Bilan international : victoires de l’extrême droite aux élections locales allemandes
Le parti populiste de droite récemment formé Freie Wahler a obtenu environ 15 pour cent des voix.
La droite et l’extrême droite se réjouissent après les élections régionales clés en Allemagne le week-end dernier. Les électeurs ont puni les trois partis du gouvernement national de coalition dirigé par le centre gauche : le SPD de type travailliste, les Verts et le FDP, les libéraux pro-entreprises. Le parti de gauche Die Linke a été anéanti.
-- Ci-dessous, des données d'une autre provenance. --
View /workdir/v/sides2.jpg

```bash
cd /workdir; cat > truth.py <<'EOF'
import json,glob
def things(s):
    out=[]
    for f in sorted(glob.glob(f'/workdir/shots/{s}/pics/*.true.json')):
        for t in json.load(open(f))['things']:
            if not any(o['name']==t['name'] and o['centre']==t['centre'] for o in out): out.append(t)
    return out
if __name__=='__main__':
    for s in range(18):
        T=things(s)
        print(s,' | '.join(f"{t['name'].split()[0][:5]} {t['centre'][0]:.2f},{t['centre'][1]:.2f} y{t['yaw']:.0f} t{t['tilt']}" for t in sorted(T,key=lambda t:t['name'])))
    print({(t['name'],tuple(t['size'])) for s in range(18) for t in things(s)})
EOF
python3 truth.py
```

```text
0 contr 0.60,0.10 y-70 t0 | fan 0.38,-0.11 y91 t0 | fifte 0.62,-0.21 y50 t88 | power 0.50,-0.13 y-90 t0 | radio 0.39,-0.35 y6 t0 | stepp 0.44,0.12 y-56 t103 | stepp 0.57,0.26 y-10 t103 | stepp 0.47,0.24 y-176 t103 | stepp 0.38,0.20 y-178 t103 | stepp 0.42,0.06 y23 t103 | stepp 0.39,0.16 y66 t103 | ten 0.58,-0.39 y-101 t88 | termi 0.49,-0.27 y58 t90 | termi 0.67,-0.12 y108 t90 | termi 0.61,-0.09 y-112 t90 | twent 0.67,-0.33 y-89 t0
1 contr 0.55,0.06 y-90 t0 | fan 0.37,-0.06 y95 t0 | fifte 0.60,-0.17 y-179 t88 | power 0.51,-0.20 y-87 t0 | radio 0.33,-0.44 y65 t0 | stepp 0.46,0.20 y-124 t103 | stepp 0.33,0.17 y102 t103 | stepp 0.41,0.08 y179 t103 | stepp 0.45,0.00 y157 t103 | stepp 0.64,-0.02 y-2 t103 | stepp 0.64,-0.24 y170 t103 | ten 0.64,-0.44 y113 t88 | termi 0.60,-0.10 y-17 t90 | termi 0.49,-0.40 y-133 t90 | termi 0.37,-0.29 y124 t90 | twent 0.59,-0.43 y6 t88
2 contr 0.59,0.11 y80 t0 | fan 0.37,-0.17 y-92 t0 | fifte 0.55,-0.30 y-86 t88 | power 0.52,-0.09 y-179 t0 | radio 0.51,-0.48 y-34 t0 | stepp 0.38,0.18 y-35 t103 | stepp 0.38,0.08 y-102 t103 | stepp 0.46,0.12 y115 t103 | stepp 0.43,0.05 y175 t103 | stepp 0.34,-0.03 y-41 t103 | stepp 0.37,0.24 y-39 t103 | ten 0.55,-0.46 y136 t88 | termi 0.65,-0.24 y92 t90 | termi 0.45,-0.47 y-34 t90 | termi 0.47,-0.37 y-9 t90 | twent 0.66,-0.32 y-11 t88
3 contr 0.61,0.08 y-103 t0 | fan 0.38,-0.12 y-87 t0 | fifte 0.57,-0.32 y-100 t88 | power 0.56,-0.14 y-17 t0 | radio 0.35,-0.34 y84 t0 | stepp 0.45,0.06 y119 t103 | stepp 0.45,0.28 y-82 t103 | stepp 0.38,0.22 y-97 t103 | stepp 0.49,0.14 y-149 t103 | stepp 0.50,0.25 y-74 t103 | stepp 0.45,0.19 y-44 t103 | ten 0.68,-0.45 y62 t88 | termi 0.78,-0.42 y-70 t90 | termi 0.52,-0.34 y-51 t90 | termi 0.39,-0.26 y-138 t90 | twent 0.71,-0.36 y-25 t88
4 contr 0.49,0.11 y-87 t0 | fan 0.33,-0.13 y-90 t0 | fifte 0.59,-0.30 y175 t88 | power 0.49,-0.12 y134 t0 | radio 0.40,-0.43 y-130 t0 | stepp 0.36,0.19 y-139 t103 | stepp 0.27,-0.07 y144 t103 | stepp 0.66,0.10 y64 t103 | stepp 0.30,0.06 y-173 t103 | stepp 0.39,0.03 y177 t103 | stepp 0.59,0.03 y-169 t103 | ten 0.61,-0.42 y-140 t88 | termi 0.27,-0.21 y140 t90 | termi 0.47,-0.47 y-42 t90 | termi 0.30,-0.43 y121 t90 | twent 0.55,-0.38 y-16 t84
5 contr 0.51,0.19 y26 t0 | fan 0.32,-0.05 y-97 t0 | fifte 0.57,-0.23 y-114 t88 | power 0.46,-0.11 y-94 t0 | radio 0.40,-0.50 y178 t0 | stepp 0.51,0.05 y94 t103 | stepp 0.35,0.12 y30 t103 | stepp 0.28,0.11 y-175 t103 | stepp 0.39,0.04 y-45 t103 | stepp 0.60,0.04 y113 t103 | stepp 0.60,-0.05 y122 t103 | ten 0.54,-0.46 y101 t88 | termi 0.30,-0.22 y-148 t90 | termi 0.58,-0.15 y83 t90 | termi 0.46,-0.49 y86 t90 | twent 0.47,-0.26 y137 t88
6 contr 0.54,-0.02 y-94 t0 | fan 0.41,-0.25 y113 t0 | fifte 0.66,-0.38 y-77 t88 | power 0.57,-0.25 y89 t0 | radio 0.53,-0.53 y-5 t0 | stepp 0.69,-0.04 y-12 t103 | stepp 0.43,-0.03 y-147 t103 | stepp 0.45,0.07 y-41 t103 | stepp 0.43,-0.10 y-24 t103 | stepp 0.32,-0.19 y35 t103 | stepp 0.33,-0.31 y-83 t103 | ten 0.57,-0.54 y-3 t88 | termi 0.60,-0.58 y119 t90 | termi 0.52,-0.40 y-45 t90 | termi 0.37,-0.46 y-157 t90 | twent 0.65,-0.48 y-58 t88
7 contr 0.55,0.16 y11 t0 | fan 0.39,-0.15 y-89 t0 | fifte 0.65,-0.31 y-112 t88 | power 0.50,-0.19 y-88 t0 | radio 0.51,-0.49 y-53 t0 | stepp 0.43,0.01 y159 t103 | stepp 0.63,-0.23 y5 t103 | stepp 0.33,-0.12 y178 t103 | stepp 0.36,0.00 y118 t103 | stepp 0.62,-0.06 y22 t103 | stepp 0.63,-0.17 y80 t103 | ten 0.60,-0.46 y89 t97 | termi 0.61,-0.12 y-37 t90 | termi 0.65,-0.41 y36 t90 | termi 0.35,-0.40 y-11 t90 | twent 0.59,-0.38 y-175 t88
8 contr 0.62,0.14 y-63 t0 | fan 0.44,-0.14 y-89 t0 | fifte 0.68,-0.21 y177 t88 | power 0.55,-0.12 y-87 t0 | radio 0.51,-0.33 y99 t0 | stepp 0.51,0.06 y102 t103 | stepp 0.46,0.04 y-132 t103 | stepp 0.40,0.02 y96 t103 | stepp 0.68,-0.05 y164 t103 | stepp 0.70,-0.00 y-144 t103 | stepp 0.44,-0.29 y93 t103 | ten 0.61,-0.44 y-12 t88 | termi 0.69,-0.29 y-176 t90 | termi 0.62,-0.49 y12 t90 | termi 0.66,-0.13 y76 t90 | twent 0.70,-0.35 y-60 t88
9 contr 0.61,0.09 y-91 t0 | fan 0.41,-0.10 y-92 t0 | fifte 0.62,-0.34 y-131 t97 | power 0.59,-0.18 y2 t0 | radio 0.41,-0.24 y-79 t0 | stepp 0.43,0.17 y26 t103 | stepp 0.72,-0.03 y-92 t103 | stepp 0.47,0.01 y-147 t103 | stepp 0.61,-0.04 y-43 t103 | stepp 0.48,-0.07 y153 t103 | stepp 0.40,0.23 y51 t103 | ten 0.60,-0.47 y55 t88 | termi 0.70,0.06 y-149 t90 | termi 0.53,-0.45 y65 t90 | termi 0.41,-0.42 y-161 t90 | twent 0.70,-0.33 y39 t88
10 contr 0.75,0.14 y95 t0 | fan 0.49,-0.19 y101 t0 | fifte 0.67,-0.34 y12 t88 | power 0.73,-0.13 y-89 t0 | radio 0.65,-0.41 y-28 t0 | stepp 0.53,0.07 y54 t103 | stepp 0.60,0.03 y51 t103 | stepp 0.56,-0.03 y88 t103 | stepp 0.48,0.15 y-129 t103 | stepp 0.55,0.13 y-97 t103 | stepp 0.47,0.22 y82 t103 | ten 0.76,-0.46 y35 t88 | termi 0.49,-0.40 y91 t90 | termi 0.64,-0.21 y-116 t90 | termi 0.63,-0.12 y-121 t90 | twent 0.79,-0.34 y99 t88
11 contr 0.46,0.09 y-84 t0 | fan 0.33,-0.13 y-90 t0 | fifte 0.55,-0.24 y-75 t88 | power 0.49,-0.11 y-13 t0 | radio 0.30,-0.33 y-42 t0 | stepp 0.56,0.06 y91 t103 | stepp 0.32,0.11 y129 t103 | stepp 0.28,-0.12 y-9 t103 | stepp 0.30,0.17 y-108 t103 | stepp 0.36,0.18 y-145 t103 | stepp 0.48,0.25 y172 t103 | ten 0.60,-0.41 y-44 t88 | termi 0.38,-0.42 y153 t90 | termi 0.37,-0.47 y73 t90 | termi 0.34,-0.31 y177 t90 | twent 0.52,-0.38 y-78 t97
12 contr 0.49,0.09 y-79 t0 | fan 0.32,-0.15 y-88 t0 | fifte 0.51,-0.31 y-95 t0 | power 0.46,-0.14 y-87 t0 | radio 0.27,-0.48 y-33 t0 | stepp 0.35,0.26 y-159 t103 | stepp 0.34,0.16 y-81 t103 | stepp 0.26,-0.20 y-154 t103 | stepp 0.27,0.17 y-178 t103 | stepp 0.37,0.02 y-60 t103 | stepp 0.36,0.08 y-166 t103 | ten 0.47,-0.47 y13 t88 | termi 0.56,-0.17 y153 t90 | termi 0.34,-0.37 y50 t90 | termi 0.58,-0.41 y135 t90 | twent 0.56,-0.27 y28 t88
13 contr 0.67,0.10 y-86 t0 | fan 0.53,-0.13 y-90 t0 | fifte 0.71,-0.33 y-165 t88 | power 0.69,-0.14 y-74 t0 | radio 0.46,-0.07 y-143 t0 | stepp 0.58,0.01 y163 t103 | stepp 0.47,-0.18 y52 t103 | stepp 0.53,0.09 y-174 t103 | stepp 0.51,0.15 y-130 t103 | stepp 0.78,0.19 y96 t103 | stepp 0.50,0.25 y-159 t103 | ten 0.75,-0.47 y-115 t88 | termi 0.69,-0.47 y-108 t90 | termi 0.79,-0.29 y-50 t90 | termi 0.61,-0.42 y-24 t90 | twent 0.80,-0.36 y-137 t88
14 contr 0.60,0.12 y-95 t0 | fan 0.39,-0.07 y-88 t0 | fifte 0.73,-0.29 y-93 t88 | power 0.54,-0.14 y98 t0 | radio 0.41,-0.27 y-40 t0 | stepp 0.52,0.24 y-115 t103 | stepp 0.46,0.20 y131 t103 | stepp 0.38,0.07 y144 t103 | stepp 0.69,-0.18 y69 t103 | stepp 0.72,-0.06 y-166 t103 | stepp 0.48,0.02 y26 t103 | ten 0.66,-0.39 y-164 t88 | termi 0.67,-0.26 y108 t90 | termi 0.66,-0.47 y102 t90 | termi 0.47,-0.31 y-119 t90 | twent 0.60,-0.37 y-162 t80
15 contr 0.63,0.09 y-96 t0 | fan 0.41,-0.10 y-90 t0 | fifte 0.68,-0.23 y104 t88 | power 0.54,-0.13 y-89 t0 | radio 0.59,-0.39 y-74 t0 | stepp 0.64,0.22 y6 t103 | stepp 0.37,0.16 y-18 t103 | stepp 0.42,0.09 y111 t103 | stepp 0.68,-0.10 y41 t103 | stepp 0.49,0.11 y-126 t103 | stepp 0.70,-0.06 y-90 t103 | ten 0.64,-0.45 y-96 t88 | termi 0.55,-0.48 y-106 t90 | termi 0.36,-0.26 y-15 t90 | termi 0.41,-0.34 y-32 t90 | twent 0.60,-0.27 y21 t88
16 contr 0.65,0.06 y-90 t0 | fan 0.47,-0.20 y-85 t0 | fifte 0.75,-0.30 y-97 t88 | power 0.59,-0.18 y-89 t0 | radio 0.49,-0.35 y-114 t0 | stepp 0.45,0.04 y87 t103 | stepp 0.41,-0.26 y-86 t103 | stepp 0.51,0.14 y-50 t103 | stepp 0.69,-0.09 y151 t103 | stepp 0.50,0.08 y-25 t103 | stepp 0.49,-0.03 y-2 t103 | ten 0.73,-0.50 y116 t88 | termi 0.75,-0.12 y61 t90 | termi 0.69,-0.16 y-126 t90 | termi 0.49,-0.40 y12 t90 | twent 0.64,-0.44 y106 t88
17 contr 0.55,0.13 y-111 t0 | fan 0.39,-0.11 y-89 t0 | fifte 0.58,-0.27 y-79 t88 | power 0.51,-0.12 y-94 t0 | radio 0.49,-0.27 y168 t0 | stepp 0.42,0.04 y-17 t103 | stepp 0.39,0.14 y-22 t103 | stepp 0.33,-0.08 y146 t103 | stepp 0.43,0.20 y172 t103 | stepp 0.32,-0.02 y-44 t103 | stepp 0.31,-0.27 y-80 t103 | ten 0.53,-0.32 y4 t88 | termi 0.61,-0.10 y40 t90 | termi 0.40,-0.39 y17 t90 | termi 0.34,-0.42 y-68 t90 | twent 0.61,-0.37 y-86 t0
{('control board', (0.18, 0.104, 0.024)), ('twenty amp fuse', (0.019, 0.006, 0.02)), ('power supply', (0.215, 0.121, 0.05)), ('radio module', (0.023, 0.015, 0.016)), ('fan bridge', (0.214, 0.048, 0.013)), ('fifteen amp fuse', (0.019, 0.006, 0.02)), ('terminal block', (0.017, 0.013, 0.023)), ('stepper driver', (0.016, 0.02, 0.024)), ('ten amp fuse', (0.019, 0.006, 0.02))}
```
Un quart des électeurs allemands avaient le droit de voter aux élections régionales en Hesse et en Bavière. Dans les deux cas, la CDU/CSU conservatrice, les populistes de droite et l’AfD – qui comprend les nazis – sont nés de la colère face à la crise économique et sociale croissante de l’Allemagne.
En Hesse, l’AfD a augmenté ses voix pour obtenir 18 pour cent des voix, ce qui en fait probablement le troisième parti en importance. Cela signifie que l’extrême droite a désormais quitté ses bastions à l’Est. En Bavière, que le parti conservateur CSU dirige sans interruption depuis 1946, le parti a connu ses pires résultats depuis des générations. Le principal bénéficiaire a été le parti populiste de droite Freie Wahler.
Le parti récemment formé a obtenu environ 15 pour cent des voix, faisant appel à ceux qui se radicalisent à droite, mais craignant le nazisme de l’AfD. Le SPD au pouvoir est tombé à un taux catastrophique de 8 pour cent. L’économie allemande est en chute libre, en partie à cause de la forte hausse des coûts de l’énergie qui a suivi la guerre en Ukraine.
Mais la question de l’immigration a été un paratonnerre pour la droite et l’extrême droite. Tous les principaux partis et les grands médias traitent les réfugiés comme une menace qui doit être gérée. Cela a créé un climat dans lequel les racistes peuvent prospérer.
Les syndicats manifestent contre le gouvernement italien
Quelque 200 000 personnes sont descendues dans les rues de Rome samedi dernier pour protester contre le gouvernement fasciste italien. La centrale syndicale CGIL a convoqué la première grande manifestation nationale depuis l’arrivée au pouvoir de Giorgia Meloni.
Des personnes provenant de diverses organisations ont rempli la Piazza San Giovanni pour soutenir la protestation du syndicat. Le gouvernement tente d’imposer une décentralisation administrative des compétences vers les régions italiennes. Il s’agit d’une revendication clé à long terme de l’un des membres de la coalition, la Ligue d’extrême droite.
Défendre la Constitution était la revendication officielle de la manifestation. Mais dans la pratique, tout était couvert, depuis les soins de santé, les augmentations de salaires et l’éducation jusqu’à la sécurité de l’emploi et la guerre en Ukraine.
Les médias italiens se sont concentrés sur une infime minorité en utilisant des chants sexistes à l’encontre de Meloni. Mais des cris bien plus répétés de « grève, grève, grève » remplissaient la place. Le leader de la CGIL, Maurizio Landini, a déclaré qu’« il n’exclut rien » dans sa résistance au gouvernement.